Dr. Pedroso recalls how the team – which stayed in a rented home without power – wore backpacks full of baby food, sanitary supplies for women, diapers, medications, and water filtration systems. Team members went door to door in remote areas outside the capital city of San Juan. “Because we were Americans, we were also able to write prescriptions, that were filled, for things like hypertension, diabetes, and heart conditions. We stitched up many lacerations. People needed so much a month after the storm.”

The team, which also treated people in a makeshift clinic, saw around 1000 men, women, and children. “The major issue we saw was listeria infections from contaminated water,” says Volker, of the condition treated with antibiotics. “More than half the island had no fresh water. We literally saw dozens of patients that had no choice but to drink water that was contaminated. There were also people with pneumonia and GI infections that hadn’t had access to antibiotics.”

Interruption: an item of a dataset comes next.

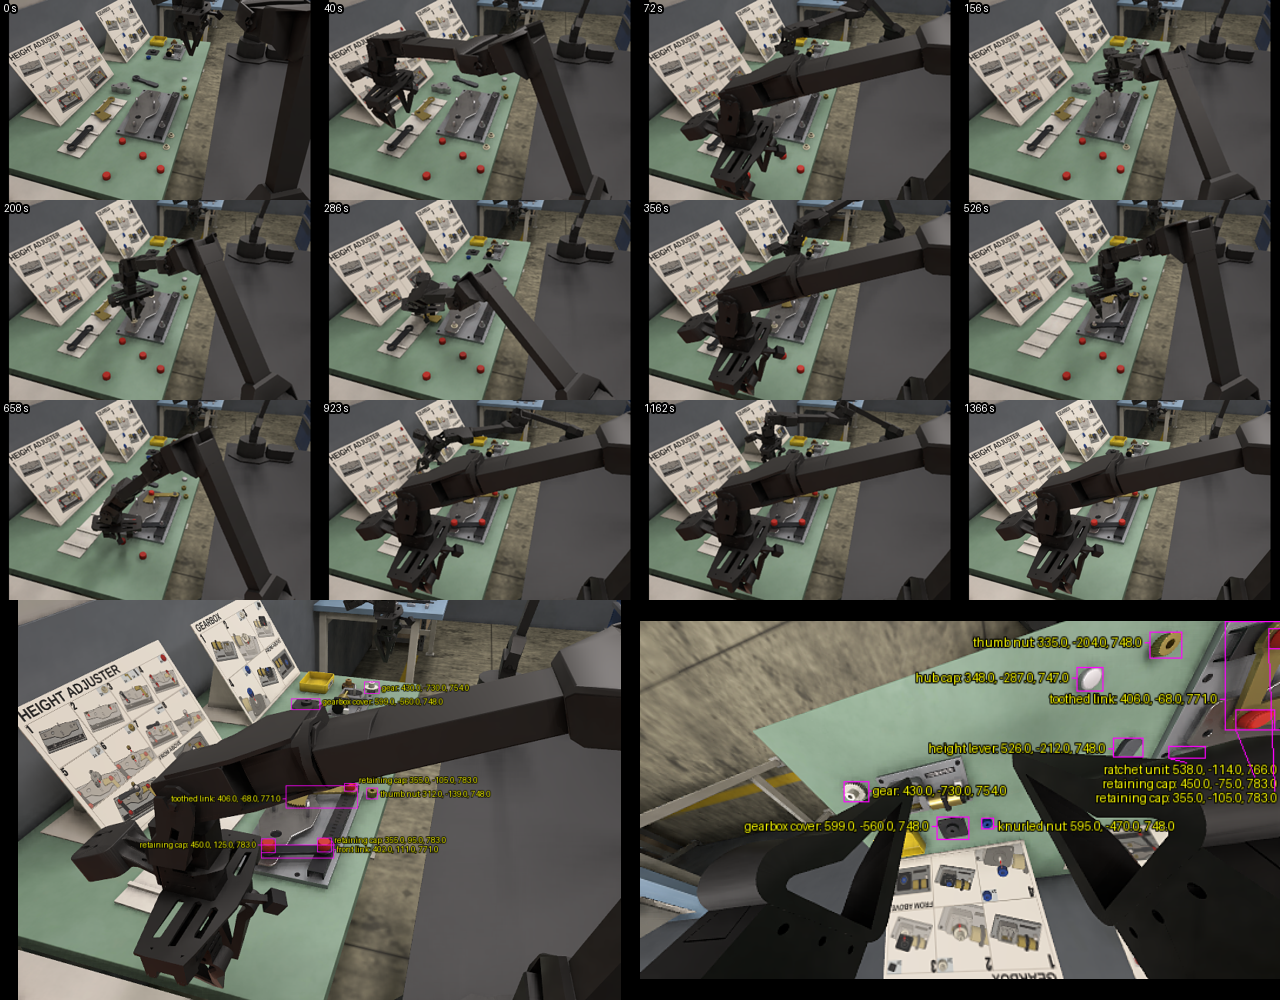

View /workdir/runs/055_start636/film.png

One situation no one on the team can forget involved a woman who carried her 2-month-old child for two miles to get help at the pop-up clinic. The child, who’d been fed baby formula mixed with contaminated water, was lethargic and unresponsive. The mother, unable to breastfeed due to dehydration, fainted. Both were put on IV fluids and hurriedly sent to a hospital. “If we had not been there that day, both would have died,” says Volker, adding that both are doing well today.

Needless to say, the visit by Volker’s team was appreciated by Puerto Ricans.

“We in Puerto Rico are very grateful to them,“ said Dr. Stephanie Torres in a phone call from the island. “Many people they saw couldn’t get out of their homes for help.”

Gov. Sisolak, who closely followed the doctor and his team, noted that Puerto Ricans truly were moved by the medical mission.

“I’m grateful,” Sisolak says. “We have healthcare providers here in Nevada like Dr. Volker, whose compassion and expertise extend not only to our own communities in the state, but to families in need of care across the ocean...Dr. Volker’s medical mission to Puerto Rico makes the UNLV School of Medicine, and the entire State of Nevada, proud.”

 

Dr. Warren Volker and team provide medical assistance to Hurricane victims.